Isolation of a mutant of Escherichia coli lacking penicillin-sensitive D-alanine carboxypeptidase IA.

M Matsuhashi, I N Maruyama, Y Takagaki, S Tamaki, Y Nishimura, Y Hirota
PMCID: PMC392616  PMID: 351612

Abstract

A mutant of Escherichia coli that is deficient in D-alanine carboxypeptidase IA has been isolated. The enzyme is membrane bound and moderately sensitive to penicillin. It catalyzes in vitro both D-alanine carboxypeptidase and transpeptidase reactions.

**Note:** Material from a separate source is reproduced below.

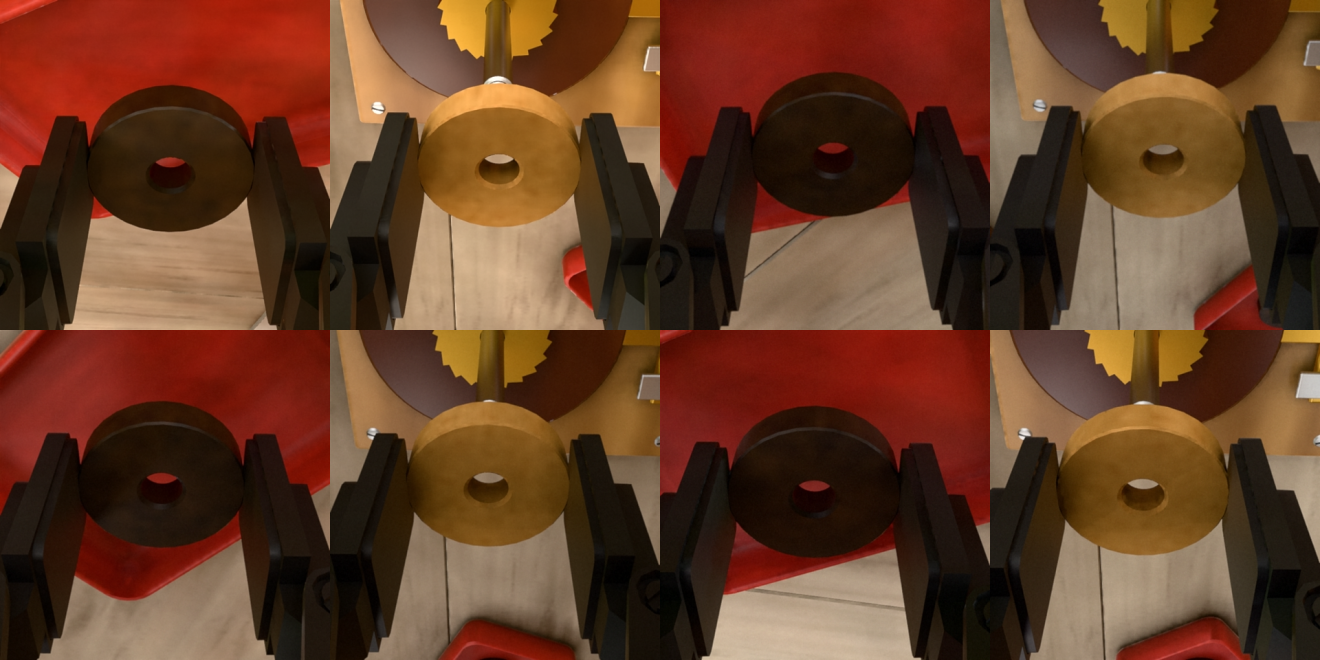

Being able to synthesize crosslinked peptidoglycan both in vivo and in vitro despite the absence of enzyme activity, the newly isolated mutant grew normally under a wide range of growth conditions. Therefore, this enzyme, like D-alanine carboxypeptidase IB, is not required for normal peptidoglycan synthesis in E. coli. The defect in the activity of D-alanine carboxypeptidase IA in the mutant however was not associated with disappearance of penicillin-binding proteins 5 and 6 (which have been shown to be D-alanine carboxypeptidase IA) or any of the other protein bands that bind [14C]penicillin G. Genetic mapping studies showed that the mutation (dacA) is located close to leuS(13.7 min) on the E. coli chromosome map. Double mutants (dacA dacB) that are deficient in both D-alanine carboxypeptidases IA and IB were obtained. These double mutants also were found to grow normally and to catalyze normal formation of crosslinked peptidoglycan.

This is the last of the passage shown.